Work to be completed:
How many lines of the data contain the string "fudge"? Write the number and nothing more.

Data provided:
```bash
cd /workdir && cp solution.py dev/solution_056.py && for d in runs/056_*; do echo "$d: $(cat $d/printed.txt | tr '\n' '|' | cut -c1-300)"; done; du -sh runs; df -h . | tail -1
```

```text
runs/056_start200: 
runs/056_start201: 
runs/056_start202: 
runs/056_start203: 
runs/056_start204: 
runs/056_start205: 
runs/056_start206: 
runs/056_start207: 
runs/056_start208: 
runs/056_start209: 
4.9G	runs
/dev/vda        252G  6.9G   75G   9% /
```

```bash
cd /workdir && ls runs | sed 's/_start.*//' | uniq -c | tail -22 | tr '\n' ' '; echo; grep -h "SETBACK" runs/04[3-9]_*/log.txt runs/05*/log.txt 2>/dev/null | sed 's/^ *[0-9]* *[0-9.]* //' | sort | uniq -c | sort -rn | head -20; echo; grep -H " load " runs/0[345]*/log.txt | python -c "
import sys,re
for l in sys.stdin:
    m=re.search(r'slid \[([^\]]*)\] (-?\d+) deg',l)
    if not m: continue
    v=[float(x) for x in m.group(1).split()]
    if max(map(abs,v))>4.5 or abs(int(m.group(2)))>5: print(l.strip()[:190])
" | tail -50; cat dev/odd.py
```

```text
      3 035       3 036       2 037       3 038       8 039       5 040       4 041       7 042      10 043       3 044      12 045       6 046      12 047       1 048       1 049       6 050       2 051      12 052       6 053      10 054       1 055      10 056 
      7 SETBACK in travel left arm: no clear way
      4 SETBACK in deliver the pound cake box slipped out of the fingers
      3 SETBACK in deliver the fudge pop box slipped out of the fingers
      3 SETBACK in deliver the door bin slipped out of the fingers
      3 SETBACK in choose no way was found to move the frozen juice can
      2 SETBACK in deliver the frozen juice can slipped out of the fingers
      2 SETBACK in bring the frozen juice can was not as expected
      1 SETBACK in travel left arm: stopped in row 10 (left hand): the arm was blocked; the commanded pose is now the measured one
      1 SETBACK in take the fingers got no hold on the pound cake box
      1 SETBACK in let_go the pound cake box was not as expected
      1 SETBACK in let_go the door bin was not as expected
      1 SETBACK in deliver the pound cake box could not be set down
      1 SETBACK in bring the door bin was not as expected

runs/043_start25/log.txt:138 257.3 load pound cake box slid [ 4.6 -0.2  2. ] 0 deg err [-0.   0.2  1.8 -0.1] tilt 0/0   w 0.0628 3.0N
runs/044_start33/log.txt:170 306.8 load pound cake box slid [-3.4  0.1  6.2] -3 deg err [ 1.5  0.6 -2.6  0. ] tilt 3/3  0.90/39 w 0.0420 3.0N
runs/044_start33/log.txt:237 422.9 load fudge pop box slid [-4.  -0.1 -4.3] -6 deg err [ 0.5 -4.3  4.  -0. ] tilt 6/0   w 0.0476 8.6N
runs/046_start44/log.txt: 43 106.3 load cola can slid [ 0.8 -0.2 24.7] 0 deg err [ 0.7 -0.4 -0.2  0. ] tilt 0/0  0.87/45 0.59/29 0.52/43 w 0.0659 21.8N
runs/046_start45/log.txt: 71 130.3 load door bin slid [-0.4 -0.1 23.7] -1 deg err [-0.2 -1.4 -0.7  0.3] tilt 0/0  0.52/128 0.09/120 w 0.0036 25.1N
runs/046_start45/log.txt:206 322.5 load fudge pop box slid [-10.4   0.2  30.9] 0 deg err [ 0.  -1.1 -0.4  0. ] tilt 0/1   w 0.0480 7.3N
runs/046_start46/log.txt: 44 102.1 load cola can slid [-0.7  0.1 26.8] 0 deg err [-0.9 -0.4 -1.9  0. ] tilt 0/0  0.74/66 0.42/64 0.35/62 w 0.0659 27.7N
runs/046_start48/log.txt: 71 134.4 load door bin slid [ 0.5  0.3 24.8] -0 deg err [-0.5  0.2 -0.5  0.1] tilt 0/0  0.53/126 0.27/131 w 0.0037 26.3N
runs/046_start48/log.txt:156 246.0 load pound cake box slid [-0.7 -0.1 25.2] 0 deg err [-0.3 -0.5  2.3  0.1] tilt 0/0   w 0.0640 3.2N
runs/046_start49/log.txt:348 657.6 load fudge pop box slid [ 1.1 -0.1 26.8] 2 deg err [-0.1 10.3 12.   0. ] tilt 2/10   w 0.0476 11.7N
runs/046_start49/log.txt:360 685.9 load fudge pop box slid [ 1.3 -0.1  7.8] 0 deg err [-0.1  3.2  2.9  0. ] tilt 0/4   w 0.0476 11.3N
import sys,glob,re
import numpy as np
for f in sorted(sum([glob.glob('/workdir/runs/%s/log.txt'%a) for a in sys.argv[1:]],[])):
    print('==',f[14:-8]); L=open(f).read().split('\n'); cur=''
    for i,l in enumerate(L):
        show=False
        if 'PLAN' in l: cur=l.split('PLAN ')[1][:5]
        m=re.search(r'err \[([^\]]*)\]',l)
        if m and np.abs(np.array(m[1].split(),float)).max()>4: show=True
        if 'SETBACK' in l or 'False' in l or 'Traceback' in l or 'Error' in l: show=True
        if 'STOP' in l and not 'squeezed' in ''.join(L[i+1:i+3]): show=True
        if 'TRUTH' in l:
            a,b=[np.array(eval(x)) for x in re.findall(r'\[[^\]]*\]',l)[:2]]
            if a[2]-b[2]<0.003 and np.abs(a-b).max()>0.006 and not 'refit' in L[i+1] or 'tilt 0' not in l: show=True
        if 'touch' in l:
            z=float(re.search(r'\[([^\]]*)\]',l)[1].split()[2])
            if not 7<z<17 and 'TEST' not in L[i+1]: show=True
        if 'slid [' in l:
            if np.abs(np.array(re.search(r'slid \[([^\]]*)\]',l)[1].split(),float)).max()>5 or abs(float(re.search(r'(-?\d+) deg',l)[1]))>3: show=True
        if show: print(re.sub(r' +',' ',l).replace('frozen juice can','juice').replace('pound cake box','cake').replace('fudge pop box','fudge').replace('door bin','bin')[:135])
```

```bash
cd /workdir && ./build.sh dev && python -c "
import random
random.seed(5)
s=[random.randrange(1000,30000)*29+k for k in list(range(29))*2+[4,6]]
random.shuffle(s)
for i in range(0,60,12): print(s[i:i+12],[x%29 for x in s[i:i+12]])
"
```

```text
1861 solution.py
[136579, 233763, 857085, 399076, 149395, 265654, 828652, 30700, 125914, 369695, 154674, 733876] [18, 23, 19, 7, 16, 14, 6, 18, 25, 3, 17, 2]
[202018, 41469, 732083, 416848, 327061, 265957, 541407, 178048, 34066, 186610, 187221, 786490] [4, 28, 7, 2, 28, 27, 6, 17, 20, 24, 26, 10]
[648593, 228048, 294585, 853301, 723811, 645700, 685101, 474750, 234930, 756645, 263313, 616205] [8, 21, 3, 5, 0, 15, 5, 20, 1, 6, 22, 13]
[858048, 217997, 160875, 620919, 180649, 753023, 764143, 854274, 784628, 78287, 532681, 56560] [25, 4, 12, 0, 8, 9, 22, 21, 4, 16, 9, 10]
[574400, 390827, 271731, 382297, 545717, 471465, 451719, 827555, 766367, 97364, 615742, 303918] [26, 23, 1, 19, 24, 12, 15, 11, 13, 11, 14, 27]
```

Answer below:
6